After the failure of the trader-friendly Tajir Dost scheme, Pakistan has introduced a strict new strategy to boost tax collection from the retail sector under mounting pressure from the International Monetary Fund (IMF) to curb the cash economy and accelerate trader documentation.
According to official documents, the IMF has demanded urgent measures to reduce cash-based transactions and speed up the registration of wholesale and retail traders, linking these reforms to Pakistan’s broader economic stabilisation programme. The global lender has stressed that improved documentation is critical for sustainable revenue growth.
The government has set ambitious tax targets for the sector. A revenue goal of Rs517 billion from traders has been fixed by March 2026, while Rs707 billion in income tax is to be collected from large retailers by June 2026. These targets are part of the Federal Board of Revenue’s (FBR) revised annual tax collection target of Rs13,979 billion.
FBR documents show that non-filer retailers will face fines and legal action, with authorities planning to intensify pressure on unregistered traders while offering incentives to compliant businesses. Retailers remaining outside the tax net may also face enforcement actions under existing laws.

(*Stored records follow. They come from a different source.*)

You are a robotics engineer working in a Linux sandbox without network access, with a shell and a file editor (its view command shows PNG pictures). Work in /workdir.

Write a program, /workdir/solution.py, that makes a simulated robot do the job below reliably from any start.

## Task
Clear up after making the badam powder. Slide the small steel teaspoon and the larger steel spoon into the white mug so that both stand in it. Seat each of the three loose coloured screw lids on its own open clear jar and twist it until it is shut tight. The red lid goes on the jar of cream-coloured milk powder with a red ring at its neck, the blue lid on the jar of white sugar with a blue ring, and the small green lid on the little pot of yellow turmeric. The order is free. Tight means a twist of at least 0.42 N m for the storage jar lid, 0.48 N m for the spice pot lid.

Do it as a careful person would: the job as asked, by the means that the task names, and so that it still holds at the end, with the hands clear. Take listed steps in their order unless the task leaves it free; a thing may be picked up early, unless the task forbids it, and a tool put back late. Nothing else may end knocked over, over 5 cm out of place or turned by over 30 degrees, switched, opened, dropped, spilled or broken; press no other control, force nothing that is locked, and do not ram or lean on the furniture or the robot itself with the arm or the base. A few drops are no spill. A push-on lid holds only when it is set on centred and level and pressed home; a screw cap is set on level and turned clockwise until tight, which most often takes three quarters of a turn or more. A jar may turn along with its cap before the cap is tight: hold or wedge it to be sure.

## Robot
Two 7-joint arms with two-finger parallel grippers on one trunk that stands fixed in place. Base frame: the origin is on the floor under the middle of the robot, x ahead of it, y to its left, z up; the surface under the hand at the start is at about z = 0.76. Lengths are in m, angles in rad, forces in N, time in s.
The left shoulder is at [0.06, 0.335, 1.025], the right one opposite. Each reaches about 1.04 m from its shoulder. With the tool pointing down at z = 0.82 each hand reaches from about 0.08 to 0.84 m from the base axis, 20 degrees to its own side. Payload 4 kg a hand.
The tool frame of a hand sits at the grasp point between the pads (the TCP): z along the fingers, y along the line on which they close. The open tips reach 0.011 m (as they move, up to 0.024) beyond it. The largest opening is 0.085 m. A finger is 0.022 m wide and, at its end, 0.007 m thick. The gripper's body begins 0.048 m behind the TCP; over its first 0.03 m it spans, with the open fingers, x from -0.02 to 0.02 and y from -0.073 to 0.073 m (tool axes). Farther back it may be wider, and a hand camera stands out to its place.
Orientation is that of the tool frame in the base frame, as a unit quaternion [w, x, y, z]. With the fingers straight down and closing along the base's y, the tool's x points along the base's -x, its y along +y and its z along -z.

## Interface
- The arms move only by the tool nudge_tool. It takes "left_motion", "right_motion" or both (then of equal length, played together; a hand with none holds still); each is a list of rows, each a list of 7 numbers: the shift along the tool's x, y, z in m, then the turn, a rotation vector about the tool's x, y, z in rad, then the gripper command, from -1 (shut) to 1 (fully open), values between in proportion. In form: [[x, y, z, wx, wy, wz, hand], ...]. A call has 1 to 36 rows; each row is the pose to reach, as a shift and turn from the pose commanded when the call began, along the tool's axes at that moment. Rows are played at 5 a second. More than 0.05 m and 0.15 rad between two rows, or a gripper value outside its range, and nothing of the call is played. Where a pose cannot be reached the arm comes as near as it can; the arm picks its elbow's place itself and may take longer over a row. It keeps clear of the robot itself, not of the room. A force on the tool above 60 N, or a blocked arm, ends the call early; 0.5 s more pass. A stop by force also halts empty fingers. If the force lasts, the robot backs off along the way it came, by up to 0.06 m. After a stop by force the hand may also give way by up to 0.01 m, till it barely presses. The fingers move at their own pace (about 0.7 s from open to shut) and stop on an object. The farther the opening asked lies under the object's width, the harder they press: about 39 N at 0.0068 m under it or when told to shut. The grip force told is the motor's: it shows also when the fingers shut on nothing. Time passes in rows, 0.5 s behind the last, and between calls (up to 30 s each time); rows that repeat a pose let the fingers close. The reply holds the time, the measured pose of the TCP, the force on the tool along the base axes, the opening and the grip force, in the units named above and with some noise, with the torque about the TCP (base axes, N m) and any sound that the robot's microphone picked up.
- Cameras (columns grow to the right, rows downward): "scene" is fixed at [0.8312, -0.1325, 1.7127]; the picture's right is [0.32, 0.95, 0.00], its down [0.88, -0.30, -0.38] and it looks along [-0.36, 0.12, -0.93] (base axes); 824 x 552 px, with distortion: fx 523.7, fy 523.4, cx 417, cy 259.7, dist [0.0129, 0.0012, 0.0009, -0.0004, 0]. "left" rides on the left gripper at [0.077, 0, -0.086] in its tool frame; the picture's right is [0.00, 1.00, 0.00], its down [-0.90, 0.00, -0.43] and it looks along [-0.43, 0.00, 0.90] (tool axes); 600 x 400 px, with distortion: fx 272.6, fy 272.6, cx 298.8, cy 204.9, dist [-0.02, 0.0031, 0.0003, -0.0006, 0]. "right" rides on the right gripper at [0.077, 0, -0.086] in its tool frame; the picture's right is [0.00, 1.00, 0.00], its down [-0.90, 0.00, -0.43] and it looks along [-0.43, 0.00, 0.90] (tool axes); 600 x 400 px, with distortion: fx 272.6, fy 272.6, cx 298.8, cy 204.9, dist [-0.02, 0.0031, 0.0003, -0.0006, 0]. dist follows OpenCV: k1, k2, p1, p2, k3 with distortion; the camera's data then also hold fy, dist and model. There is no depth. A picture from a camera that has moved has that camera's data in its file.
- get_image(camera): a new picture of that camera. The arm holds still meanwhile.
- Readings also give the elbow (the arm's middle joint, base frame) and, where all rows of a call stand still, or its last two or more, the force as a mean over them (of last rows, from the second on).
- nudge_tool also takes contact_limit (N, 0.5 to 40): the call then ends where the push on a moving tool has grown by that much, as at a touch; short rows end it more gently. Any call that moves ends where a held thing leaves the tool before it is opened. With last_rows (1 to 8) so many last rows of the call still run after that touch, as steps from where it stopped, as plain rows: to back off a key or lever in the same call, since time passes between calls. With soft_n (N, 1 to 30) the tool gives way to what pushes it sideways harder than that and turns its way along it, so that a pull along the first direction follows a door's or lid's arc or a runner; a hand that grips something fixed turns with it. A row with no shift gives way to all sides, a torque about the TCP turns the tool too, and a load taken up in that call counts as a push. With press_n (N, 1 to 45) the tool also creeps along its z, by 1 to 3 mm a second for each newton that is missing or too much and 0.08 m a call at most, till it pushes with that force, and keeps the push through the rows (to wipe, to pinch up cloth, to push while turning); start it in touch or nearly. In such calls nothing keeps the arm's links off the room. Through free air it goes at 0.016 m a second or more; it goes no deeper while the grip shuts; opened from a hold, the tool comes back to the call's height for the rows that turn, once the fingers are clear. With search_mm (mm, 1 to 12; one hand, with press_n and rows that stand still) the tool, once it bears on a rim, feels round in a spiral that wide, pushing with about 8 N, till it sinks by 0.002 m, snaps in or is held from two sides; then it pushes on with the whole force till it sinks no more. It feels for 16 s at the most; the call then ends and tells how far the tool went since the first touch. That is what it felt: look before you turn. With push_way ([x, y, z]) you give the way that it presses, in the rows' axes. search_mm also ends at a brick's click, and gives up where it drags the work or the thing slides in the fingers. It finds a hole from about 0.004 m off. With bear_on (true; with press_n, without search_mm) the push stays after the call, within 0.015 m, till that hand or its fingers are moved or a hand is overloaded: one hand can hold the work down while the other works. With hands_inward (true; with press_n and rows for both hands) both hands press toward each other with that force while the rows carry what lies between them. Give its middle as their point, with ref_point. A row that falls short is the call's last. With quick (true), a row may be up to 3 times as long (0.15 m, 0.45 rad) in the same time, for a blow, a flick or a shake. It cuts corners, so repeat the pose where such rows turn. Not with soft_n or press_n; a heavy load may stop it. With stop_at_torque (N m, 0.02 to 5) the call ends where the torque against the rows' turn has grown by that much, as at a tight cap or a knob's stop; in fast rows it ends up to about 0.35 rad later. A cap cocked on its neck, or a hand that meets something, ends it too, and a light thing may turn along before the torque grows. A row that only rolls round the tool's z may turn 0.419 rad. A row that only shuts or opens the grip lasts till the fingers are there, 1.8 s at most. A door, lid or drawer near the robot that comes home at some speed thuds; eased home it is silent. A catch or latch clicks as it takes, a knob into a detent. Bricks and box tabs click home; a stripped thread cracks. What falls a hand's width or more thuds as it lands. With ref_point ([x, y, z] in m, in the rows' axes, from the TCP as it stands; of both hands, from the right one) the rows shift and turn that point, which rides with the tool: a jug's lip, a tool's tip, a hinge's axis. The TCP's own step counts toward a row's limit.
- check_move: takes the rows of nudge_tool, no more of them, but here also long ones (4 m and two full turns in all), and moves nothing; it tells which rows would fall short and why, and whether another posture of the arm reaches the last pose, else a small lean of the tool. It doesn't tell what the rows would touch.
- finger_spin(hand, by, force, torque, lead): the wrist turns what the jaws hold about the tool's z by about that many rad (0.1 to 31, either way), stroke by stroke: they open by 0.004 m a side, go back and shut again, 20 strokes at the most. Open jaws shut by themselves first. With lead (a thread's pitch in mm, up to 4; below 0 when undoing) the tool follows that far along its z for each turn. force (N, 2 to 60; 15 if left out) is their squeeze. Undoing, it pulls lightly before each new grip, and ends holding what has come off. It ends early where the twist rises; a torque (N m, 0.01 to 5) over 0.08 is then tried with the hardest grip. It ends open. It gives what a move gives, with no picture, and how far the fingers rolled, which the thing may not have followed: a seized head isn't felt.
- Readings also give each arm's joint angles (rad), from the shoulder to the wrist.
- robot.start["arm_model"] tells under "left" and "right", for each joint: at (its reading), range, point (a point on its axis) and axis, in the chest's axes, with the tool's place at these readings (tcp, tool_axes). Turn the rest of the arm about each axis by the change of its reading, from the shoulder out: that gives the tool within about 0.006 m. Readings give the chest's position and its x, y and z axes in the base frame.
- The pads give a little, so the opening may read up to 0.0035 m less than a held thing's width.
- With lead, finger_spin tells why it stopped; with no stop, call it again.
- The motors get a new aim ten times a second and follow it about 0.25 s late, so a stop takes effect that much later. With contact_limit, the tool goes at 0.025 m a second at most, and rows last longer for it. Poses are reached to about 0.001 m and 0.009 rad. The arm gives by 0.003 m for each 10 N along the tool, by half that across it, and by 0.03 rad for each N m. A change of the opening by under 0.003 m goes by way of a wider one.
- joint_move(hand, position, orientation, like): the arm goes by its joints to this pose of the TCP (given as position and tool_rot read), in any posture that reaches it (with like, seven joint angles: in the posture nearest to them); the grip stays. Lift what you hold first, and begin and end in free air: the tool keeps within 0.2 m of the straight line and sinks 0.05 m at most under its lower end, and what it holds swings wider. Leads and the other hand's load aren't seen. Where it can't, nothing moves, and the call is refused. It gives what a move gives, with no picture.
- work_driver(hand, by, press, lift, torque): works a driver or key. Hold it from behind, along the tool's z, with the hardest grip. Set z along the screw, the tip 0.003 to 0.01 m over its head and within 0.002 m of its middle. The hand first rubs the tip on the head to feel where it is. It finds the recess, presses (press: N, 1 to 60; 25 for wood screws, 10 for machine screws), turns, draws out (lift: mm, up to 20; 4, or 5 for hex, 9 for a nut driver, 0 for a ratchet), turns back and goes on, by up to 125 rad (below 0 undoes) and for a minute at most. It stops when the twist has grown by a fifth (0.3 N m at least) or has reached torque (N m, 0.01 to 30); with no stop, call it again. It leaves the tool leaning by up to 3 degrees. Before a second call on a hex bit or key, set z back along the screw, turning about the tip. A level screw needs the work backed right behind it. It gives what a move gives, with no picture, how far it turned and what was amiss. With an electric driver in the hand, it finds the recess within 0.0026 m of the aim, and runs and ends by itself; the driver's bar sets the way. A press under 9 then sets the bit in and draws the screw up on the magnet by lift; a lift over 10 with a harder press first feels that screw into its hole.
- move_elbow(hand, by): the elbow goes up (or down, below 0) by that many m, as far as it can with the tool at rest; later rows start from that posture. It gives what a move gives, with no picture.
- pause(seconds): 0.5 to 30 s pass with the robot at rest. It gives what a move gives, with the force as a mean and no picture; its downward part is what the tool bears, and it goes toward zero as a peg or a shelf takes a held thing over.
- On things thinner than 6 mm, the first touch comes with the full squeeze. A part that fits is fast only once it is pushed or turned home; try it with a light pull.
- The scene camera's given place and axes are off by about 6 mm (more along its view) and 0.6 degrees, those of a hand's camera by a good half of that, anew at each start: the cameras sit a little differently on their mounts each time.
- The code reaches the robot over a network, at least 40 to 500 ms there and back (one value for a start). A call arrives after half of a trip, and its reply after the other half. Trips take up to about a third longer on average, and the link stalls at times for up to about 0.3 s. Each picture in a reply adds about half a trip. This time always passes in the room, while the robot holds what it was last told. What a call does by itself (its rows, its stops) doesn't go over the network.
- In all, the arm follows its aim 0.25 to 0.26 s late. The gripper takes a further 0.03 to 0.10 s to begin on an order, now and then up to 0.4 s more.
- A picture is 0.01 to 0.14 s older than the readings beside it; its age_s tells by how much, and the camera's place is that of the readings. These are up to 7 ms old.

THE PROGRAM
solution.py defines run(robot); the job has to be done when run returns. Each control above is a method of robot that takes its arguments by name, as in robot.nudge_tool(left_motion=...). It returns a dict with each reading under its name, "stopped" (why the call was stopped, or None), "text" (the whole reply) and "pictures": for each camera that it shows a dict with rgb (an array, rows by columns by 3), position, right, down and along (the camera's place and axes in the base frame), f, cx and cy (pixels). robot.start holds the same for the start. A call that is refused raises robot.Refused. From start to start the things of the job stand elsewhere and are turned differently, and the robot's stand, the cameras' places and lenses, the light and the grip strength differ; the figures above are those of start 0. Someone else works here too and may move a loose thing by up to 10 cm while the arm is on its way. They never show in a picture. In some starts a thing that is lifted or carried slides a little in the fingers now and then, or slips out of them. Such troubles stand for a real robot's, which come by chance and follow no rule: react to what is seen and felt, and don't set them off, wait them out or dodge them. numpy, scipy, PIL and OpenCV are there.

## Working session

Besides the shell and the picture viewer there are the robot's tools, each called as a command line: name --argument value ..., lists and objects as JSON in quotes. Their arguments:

To strengthen sales tax collection, the government has made digital receipts and Point of Sale (POS) systems mandatory. A digital invoicing system will become compulsory for traders with an annual turnover of Rs500 million by June 2026. Currently, POS systems cover 38 percent of large retailers, with plans to expand coverage to 40,000 major outlets within two years.
Under the new framework, retailers will be monitored through bank accounts and utility bills to better detect tax evasion. Official documents also reveal proposals to disconnect electricity and gas connections of shopkeepers who fail to meet tax obligations, signalling a tougher enforcement phase.
The FBR has accelerated field surveys to identify undocumented businesses, while remote monitoring systems have been activated in sectors such as cement and sugar to prevent revenue leakage.
As part of IMF-backed reforms, the government aims to add one million new income tax filers by June 2026, increasing annual return filers from 5.2 million to 7 million. Provincial governments have also been tasked with raising tax collections to Rs785 billion by March 2026 and Rs1,190 billion by June 2026.
Following the collapse of the voluntary Tajir Dost scheme, officials say the shift toward enforcement-led reforms is unavoidable to stabilise Pakistan’s finances and meet IMF commitments.